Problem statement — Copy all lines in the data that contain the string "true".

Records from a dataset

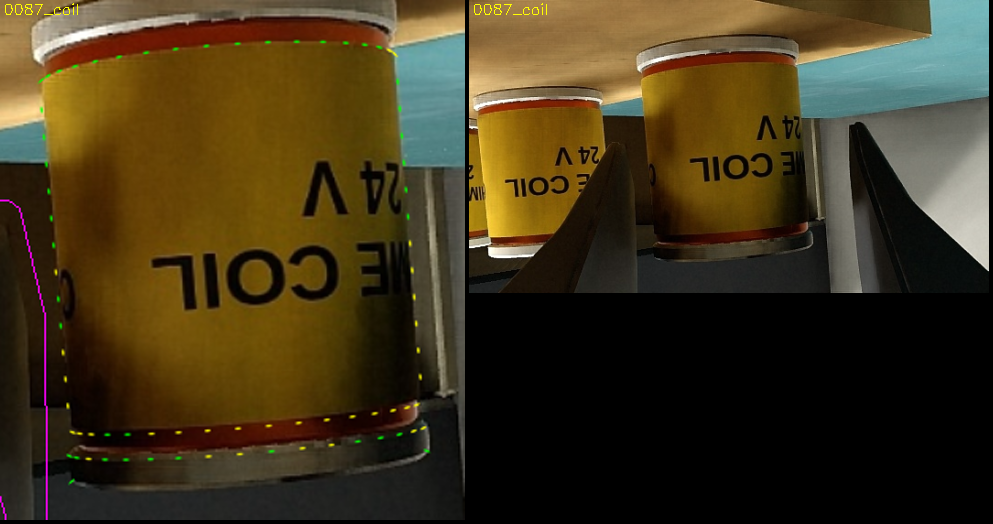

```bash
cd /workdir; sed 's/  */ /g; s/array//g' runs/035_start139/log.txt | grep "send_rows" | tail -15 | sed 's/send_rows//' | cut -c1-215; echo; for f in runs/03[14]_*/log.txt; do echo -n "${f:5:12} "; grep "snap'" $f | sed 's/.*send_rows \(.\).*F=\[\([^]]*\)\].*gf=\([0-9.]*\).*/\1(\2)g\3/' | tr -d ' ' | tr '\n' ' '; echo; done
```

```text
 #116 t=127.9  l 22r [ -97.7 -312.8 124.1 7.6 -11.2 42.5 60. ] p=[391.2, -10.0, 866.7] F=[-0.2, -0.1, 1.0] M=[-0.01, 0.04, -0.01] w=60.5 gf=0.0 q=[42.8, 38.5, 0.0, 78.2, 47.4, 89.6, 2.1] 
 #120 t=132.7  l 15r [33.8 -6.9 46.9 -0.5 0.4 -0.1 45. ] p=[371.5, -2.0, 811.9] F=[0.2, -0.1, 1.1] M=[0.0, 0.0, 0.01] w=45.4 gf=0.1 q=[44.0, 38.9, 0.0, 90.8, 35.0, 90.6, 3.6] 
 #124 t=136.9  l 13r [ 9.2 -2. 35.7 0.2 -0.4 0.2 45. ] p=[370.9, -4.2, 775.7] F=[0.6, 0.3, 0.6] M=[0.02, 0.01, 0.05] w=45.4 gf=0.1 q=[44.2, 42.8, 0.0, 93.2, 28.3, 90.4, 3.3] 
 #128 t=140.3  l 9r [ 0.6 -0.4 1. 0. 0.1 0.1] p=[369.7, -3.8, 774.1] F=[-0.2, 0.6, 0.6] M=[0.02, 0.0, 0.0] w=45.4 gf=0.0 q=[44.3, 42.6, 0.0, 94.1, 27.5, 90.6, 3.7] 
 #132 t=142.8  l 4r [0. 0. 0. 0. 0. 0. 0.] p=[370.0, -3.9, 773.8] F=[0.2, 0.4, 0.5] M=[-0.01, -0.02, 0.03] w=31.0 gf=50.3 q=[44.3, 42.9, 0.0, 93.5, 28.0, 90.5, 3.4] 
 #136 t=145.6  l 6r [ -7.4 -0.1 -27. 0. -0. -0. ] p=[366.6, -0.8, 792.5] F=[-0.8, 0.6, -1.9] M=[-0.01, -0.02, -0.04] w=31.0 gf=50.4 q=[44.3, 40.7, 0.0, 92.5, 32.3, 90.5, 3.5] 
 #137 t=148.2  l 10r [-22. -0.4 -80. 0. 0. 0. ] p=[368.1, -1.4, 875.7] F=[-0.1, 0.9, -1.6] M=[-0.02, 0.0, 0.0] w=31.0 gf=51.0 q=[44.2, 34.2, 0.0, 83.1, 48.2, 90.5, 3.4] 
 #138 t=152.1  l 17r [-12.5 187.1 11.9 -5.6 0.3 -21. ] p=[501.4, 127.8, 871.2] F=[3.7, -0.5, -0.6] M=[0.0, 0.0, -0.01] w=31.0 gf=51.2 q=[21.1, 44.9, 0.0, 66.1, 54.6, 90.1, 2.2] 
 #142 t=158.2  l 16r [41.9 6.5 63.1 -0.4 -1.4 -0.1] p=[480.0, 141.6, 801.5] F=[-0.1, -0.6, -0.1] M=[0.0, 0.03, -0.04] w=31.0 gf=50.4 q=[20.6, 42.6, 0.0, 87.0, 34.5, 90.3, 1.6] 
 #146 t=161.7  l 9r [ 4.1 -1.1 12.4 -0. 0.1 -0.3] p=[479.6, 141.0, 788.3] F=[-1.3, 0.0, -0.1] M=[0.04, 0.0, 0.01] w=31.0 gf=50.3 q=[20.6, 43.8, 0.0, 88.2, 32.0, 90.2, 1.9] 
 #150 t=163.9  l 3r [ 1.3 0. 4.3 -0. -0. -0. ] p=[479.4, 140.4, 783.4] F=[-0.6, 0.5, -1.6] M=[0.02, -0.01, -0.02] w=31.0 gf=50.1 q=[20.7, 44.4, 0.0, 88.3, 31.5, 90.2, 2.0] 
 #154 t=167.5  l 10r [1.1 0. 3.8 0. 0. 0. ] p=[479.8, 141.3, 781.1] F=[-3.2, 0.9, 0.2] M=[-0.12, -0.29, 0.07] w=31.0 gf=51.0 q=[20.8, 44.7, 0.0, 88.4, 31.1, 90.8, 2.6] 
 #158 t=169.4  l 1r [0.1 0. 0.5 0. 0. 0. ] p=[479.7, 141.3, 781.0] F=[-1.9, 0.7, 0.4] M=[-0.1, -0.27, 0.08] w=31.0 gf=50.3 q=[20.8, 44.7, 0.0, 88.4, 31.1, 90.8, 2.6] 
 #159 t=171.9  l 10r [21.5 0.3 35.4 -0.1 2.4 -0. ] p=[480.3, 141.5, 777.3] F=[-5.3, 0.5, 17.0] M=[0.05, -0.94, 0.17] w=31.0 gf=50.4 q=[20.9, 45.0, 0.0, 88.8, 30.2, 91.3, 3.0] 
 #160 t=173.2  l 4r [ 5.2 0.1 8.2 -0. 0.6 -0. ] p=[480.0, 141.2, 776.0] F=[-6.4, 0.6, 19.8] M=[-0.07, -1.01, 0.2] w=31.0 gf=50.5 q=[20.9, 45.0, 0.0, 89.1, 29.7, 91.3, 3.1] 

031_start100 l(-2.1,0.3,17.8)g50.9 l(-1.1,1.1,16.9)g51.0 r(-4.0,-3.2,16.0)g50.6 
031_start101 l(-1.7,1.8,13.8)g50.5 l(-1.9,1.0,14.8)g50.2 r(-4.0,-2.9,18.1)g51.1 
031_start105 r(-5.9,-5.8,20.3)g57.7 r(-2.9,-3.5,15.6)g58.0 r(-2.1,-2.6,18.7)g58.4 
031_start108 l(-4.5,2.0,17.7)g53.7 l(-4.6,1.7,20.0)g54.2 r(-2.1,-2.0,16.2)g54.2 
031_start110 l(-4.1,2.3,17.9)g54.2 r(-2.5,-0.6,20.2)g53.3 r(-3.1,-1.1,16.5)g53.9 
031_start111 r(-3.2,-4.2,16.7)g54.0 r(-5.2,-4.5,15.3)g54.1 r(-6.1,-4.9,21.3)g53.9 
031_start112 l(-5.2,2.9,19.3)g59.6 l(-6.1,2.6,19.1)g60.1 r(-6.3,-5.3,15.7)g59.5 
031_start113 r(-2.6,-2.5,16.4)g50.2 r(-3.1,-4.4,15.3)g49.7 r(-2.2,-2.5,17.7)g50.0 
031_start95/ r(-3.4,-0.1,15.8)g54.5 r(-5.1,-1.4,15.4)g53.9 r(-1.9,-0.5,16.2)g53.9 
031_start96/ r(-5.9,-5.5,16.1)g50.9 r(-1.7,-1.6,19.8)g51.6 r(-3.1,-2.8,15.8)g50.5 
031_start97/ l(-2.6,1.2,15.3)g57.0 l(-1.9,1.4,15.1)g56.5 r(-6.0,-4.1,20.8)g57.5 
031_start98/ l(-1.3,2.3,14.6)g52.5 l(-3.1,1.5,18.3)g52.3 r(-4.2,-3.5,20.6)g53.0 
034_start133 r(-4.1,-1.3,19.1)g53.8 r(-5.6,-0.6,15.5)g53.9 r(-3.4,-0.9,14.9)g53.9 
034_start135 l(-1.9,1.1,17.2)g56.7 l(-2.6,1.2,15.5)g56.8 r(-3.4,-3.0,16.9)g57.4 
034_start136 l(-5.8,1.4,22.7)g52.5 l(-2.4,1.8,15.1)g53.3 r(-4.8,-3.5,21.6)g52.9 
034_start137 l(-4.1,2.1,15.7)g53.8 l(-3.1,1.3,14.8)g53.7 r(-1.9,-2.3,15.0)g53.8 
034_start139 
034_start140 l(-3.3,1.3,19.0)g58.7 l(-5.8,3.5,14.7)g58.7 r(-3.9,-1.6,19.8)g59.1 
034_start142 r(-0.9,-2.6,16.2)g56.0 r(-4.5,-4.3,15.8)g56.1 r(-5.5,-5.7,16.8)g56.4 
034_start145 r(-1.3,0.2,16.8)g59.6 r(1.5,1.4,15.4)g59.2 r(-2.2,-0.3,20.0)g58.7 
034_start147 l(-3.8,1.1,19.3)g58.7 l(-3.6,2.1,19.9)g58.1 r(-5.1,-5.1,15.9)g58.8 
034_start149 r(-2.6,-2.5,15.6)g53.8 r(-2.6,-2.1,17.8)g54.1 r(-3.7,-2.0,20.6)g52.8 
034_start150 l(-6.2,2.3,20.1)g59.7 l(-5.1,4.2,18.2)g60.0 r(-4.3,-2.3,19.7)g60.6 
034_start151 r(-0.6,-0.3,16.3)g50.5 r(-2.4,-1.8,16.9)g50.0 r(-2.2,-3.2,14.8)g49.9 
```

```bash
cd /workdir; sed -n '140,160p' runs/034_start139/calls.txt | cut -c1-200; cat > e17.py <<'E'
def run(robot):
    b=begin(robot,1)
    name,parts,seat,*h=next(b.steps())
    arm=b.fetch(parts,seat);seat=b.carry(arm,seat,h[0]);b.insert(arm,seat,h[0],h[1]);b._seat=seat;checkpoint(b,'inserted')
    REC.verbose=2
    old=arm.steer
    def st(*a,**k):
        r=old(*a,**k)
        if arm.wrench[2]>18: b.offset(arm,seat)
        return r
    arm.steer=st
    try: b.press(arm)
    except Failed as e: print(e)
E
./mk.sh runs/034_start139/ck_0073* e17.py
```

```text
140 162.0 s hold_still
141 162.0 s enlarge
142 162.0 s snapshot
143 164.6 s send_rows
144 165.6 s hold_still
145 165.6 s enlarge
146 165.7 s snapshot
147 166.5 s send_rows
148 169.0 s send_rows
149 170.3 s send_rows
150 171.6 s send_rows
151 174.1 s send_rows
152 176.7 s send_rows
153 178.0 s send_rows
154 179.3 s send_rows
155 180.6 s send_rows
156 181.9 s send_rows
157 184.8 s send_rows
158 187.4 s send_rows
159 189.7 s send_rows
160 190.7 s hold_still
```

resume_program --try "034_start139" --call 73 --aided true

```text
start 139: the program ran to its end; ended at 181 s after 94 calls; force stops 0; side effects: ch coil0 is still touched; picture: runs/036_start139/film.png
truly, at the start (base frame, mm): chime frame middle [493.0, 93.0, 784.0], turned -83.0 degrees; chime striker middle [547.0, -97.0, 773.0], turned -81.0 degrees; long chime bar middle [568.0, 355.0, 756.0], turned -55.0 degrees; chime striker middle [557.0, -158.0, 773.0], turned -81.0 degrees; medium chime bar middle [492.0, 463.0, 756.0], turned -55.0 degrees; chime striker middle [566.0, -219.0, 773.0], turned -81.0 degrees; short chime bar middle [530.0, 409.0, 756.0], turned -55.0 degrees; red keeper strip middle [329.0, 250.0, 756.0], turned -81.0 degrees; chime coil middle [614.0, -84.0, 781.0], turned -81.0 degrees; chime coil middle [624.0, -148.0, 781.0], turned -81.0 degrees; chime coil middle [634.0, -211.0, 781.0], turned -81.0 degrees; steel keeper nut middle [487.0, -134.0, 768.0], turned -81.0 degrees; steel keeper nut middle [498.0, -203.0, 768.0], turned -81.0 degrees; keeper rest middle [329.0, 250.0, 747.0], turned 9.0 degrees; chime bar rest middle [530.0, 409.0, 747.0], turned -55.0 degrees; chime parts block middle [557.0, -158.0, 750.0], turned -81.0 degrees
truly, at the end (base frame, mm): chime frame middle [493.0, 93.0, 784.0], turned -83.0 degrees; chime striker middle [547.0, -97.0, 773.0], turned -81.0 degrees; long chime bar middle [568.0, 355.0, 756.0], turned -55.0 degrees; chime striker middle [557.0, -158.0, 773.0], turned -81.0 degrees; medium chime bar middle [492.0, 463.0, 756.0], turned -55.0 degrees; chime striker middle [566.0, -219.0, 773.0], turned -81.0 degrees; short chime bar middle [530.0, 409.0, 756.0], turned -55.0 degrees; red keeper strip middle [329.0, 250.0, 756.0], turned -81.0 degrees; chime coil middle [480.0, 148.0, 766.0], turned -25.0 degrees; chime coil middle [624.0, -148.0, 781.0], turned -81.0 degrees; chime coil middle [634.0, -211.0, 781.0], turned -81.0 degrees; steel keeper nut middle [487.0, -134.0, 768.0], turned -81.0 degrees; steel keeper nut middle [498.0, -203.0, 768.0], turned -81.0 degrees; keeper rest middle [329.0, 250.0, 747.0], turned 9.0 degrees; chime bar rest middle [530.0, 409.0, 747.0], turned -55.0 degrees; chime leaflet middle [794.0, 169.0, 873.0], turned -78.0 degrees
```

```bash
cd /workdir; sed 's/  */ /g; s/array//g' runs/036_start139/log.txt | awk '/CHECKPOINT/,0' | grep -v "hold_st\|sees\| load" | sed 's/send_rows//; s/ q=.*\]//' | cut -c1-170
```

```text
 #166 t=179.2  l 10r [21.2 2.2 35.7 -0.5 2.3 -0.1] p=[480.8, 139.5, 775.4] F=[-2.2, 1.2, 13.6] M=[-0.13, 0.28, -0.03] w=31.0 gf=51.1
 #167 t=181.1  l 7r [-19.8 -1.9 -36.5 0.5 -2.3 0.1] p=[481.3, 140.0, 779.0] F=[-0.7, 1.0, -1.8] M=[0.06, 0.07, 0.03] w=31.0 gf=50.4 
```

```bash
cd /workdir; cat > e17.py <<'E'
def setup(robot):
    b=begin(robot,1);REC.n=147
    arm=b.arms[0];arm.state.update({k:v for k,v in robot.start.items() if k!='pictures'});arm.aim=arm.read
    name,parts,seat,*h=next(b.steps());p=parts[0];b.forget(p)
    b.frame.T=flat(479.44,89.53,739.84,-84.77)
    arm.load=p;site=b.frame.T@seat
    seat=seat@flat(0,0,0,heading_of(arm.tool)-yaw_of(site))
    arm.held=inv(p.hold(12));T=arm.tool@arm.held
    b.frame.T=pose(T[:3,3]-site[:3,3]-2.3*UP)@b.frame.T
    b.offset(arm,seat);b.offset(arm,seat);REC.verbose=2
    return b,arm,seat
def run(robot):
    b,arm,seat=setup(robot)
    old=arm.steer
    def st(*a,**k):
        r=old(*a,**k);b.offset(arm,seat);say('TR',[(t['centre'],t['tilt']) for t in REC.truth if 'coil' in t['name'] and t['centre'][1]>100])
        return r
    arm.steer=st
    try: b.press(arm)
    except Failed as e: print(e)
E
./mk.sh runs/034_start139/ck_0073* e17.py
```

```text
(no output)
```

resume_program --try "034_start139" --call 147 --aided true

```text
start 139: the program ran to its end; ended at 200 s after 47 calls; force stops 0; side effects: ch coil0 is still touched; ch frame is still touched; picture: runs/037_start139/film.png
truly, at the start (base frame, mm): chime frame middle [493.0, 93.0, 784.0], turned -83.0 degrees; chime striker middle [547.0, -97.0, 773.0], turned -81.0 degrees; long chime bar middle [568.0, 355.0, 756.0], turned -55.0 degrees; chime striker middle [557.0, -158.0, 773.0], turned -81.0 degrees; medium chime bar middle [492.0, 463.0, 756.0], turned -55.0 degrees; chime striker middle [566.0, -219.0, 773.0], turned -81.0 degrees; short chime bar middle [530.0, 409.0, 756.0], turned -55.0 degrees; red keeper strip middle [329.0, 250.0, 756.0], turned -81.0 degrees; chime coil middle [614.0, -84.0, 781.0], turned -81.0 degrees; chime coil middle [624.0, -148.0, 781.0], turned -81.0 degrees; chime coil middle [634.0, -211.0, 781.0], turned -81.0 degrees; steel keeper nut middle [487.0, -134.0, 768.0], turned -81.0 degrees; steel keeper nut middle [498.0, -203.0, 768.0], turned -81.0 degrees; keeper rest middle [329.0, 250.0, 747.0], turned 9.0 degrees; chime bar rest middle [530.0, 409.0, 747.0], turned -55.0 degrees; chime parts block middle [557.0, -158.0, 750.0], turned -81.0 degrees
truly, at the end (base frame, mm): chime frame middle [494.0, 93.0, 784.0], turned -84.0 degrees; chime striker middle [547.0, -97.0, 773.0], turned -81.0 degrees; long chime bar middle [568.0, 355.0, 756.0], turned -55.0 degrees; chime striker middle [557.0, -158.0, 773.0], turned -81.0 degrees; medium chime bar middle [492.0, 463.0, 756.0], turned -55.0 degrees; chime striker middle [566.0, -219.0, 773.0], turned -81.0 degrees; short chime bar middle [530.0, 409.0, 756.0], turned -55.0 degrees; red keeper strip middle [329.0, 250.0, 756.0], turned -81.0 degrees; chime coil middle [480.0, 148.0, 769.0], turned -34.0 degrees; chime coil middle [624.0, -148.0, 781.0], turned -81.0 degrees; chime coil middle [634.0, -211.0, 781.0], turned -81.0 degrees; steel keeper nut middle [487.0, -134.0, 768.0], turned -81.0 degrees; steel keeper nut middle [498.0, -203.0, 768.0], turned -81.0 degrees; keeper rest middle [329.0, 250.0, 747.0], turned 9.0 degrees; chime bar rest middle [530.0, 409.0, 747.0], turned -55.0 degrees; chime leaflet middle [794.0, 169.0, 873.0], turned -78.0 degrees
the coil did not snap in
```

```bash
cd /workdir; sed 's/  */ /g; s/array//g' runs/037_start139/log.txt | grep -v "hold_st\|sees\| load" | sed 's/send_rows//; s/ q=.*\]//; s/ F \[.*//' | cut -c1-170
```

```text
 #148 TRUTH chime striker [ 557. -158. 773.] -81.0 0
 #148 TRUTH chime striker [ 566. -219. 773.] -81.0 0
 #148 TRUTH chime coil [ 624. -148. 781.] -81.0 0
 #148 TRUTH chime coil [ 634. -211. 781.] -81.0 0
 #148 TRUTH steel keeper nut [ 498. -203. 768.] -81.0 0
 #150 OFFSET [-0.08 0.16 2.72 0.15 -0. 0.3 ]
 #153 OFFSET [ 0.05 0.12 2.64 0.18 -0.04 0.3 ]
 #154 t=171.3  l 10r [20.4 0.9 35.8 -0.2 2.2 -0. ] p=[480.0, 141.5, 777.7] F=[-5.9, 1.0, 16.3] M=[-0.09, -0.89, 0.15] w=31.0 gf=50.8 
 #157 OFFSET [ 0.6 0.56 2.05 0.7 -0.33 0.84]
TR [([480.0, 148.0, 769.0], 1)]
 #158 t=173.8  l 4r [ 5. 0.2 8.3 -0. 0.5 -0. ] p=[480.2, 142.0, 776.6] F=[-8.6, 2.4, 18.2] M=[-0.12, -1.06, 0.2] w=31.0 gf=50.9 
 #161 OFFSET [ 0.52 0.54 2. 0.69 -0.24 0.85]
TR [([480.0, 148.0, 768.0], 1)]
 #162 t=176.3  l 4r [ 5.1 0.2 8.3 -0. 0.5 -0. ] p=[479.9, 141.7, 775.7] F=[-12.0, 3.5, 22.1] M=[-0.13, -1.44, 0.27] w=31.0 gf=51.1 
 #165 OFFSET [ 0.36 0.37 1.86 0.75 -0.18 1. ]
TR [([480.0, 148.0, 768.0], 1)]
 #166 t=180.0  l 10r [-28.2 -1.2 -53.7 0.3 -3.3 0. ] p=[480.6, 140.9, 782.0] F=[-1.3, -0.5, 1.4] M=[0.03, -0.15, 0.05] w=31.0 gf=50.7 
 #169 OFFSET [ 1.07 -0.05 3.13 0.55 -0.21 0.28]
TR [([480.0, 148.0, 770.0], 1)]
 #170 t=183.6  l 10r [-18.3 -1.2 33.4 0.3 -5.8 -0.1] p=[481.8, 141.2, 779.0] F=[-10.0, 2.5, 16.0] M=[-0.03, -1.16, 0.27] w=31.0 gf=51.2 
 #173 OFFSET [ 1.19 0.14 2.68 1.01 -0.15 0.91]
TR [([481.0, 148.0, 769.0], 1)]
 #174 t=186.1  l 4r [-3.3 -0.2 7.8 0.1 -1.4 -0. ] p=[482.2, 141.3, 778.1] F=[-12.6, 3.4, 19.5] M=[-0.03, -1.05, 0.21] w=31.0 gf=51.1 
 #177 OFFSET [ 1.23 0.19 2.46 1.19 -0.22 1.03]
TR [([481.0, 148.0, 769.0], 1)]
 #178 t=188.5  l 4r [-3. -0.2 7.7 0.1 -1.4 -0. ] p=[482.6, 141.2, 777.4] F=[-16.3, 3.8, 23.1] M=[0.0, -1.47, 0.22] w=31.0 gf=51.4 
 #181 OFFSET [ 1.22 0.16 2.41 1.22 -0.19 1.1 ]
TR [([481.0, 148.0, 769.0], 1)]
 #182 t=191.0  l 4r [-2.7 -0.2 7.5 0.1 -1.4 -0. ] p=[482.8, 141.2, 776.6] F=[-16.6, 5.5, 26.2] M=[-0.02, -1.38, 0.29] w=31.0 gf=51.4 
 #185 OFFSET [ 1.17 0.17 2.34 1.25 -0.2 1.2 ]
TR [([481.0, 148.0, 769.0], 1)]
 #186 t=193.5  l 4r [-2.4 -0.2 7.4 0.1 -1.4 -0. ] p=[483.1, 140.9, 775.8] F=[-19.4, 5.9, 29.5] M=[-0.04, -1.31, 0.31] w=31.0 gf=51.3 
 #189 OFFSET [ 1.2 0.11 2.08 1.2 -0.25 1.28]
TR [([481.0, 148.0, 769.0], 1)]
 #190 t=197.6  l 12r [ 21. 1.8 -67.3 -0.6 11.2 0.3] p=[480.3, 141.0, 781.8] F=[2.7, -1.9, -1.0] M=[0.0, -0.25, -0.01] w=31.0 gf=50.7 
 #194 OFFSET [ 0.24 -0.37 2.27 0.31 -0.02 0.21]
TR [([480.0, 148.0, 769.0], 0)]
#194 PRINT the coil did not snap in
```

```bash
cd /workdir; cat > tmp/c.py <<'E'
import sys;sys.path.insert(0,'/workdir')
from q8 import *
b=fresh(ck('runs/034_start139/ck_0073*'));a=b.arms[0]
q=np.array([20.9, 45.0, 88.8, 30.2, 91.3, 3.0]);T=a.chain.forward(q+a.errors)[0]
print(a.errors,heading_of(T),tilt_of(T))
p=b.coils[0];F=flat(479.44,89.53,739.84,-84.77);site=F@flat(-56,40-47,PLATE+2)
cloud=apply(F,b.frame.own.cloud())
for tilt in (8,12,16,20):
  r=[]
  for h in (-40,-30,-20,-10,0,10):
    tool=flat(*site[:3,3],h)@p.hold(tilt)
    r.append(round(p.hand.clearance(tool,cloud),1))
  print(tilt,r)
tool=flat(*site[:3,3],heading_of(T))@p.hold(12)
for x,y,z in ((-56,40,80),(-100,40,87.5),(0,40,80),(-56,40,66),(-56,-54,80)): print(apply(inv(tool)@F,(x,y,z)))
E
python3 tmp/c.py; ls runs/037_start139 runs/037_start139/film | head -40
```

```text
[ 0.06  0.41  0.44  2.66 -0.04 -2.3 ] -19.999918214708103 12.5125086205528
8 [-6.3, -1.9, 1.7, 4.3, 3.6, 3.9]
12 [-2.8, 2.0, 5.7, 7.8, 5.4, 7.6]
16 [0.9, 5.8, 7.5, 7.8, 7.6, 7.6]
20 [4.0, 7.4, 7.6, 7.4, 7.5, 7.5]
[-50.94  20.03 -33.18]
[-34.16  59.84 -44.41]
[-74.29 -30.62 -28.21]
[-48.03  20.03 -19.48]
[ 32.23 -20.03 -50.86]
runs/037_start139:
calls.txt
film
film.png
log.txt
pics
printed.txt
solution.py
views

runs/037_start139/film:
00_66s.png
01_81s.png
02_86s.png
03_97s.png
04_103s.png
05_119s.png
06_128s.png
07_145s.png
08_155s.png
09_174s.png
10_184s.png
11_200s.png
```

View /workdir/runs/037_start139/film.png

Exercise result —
resume_program --try "034_start139" --call 73 --aided true
resume_program --try "034_start139" --call 147 --aided true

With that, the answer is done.